Pour ce qui est de l’établissement des Converties je ne sais point du tout, que ce que vous m’en avez mandé, qui n’est, ce me semble que des filles assemblées en une maison; mais je ne sais pas s’il y a clôture. Je vous demande permission de vous dire que je m’étonne que votre charité ne les ait point vues (afin que) ce petit trouble ne se croisse point, Monsieur, que notre bon Dieu s’en plaindrait, car, que prétendrait-on faire sans vous, et que eussions-nous fait sans votre conduite ? que c’est Dieu seul qui nous l’a donnée, il en soit béni ! Ne se dira-t-il rien de la visite de M. Lambert1, il semble, par lettre de ma Sœur Turgis, que cela ne leur aura point fait de mal. J’ai bien vu qu’elle ne sait point que l’on pense à son retour, et je crois que cela est bien à propos. Elle me parle de cinq ou six filles; mais, Monsieur, il importe bien de les connaître, ou les prendre à condition de les renvoyer. Je vous supplie prendre la peine de les sonder un peu sur le sujet, et de connaître si le beaucoup parler de celle dont votre charité m’écrit, n’est point légèreté ou habitude contractée dans les maisons où elle a servi; ce qui ne nous serait pas propre. Nous n’en recevons aucune en laquelle il y ait le moindre sujet de soupçonner qu’elle ait failli, cela étant de trop grande importance pour toutes les filles. J’ai été un peu fâchée que vous ayez été si promptement servi par celui2 qui vous a fait avoir les œuvres de Monsieur de Marillac; je n’ai eu nulle connaissance que ses lettres fussent imprimées.

Vous m’obligerez, Monsieur, de me mander qui en est le libraire et de me permettre de vous dire que mon cœur a été touché par la connaissance de la pensée que vous avez eue de rendre à notre bon Dieu la charge que sa volonté vous a peut-être donnée. O Monsieur qu’il y a, ce me semble, de bien à faire pour vous et pour le prochain. Je ne laisserais, bien que très indigne, d’offrir à Dieu mes pauvres prières pour cet effet. Je ne vous saurais dire la consolation que j’ai eue de savoir Madame votre sœur à Paris; j’espère l’honneur de la voir, mais je l’ai priée que ce ne fût qu’après le jugement de son procès; je la ferai souvenir lors, qu’elle m’a promis quelques jours de séjour en notre petit ermitage, auquel elle pourra voir Monsieur Vincent.

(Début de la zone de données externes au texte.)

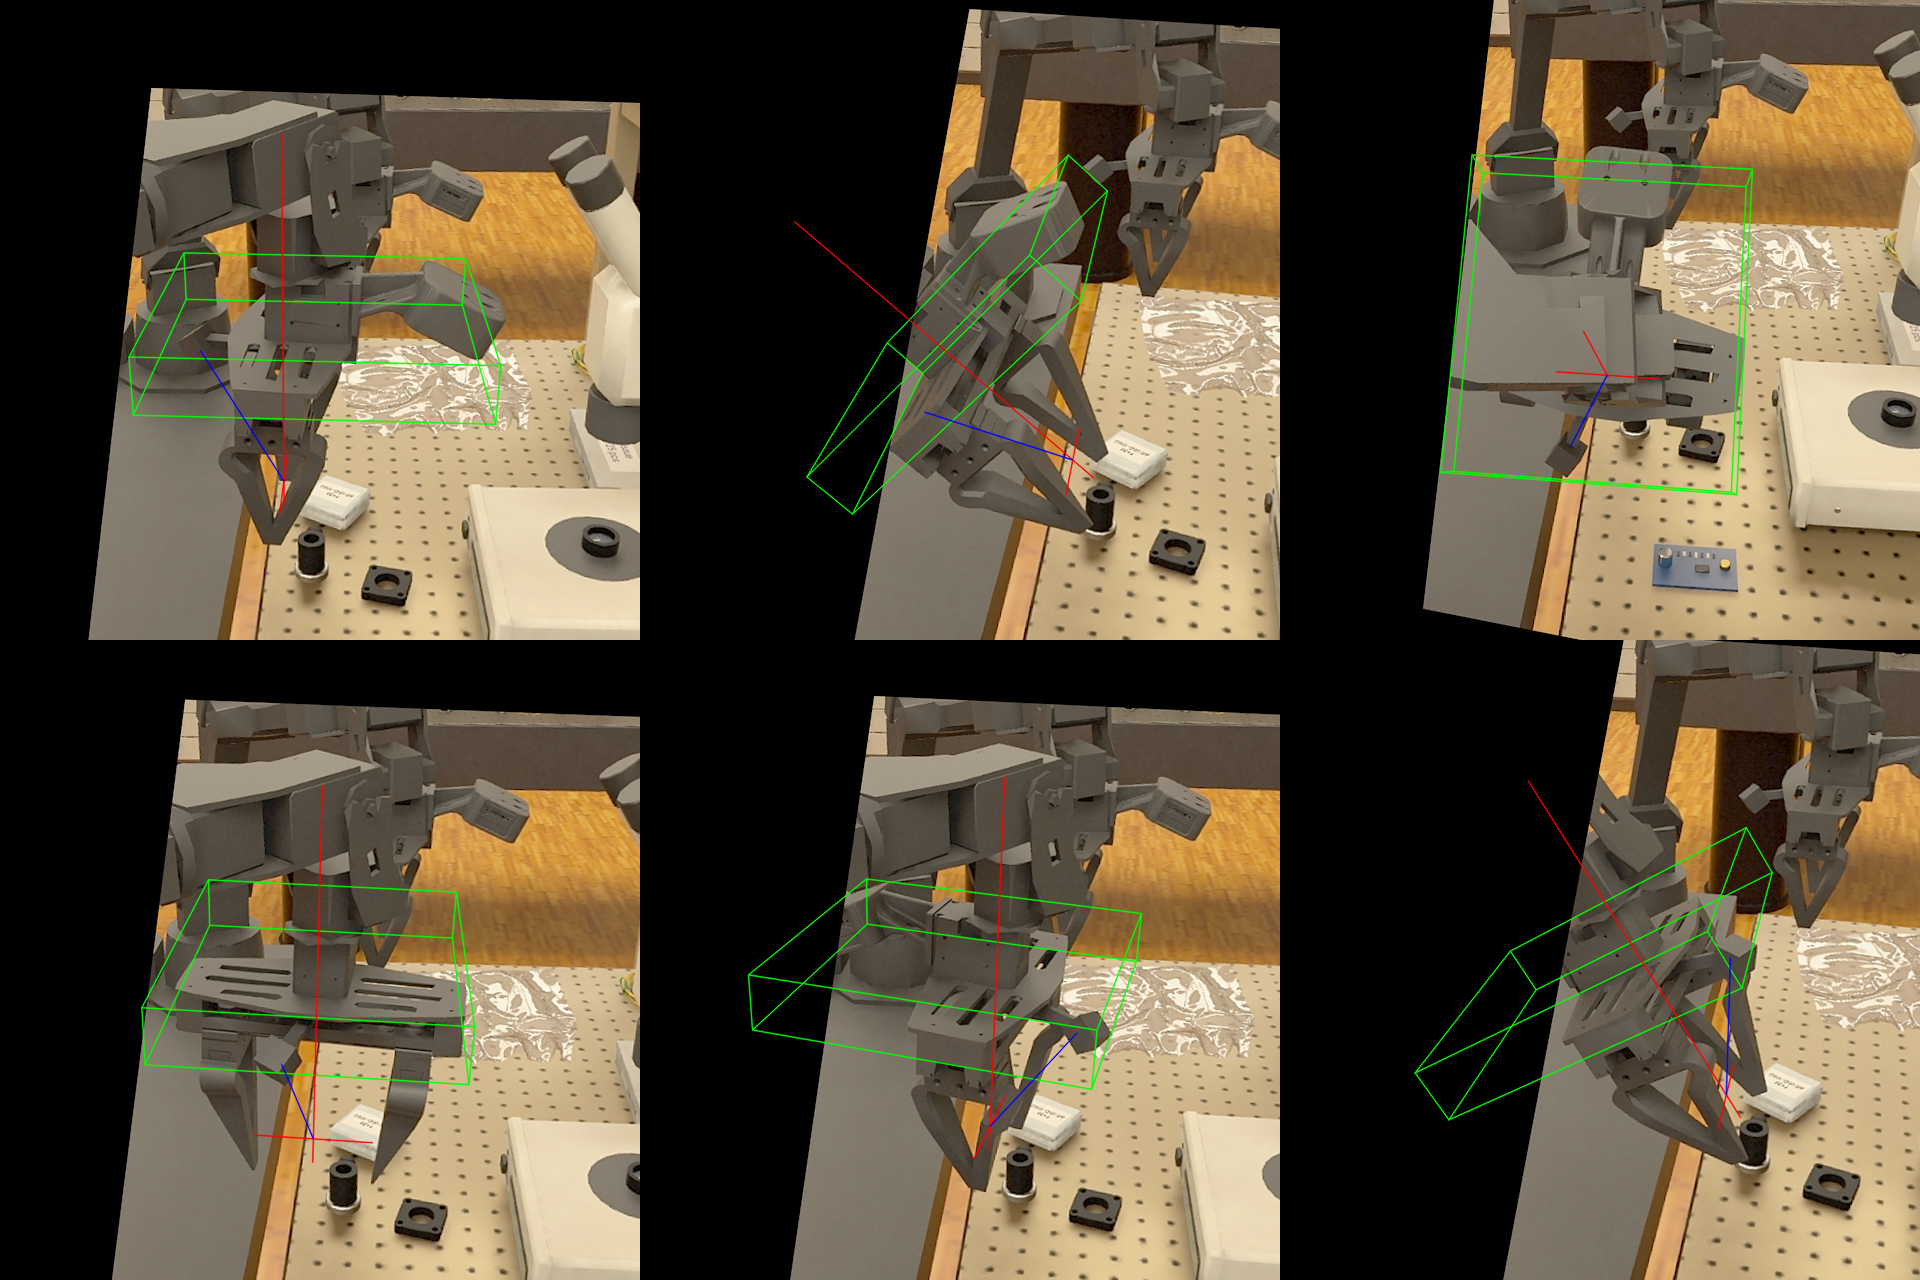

Je vous remercie, très humblement, Monsieur, de la connaissance que vous avez donnée de nos Sœurs à Monsieur Lambert, je crois que cela était tout à fait nécessaire. J’espère que notre bonne Sœur de Richelieu3 fera fort bien, si Dieu permet qu’elle aille à Angers. C’est une fille judicieuse et qui ne s’étonne pas pour le bruit, sans en faire néanmoins, et aussi elle a beaucoup de vertu. Elle avait été proposée dès le commencement. Je supplie Dieu vous inspirer sa sainte volonté pour ce sujet, c’est en cette sainte volonté que je suis, Monsieur, Votre très humble fille et servante.

P.S. Messieurs les Pères Administrateurs ne disent plus rien pour les articles, n’en sera une autre chose. Je vous supplie, Monsieur, m’en dire votre sentiment. Je pense qu’il sera que les Sœurs ne sachent pas si l’on renvoie ma Sœur Turgis jusqu’à peu (de) jours devant.

  1. Monsieur Lambert vient de faire la visite (voir p. 27).
  2. Il s’agit de Michel Legras, le fils de Louise de Marillac.
  3. Barbe Angiboust (voir p. 14); les Fondateurs ont pensé plusieurs fois l’envoyer à Angers (Coste 11. 18 et 67).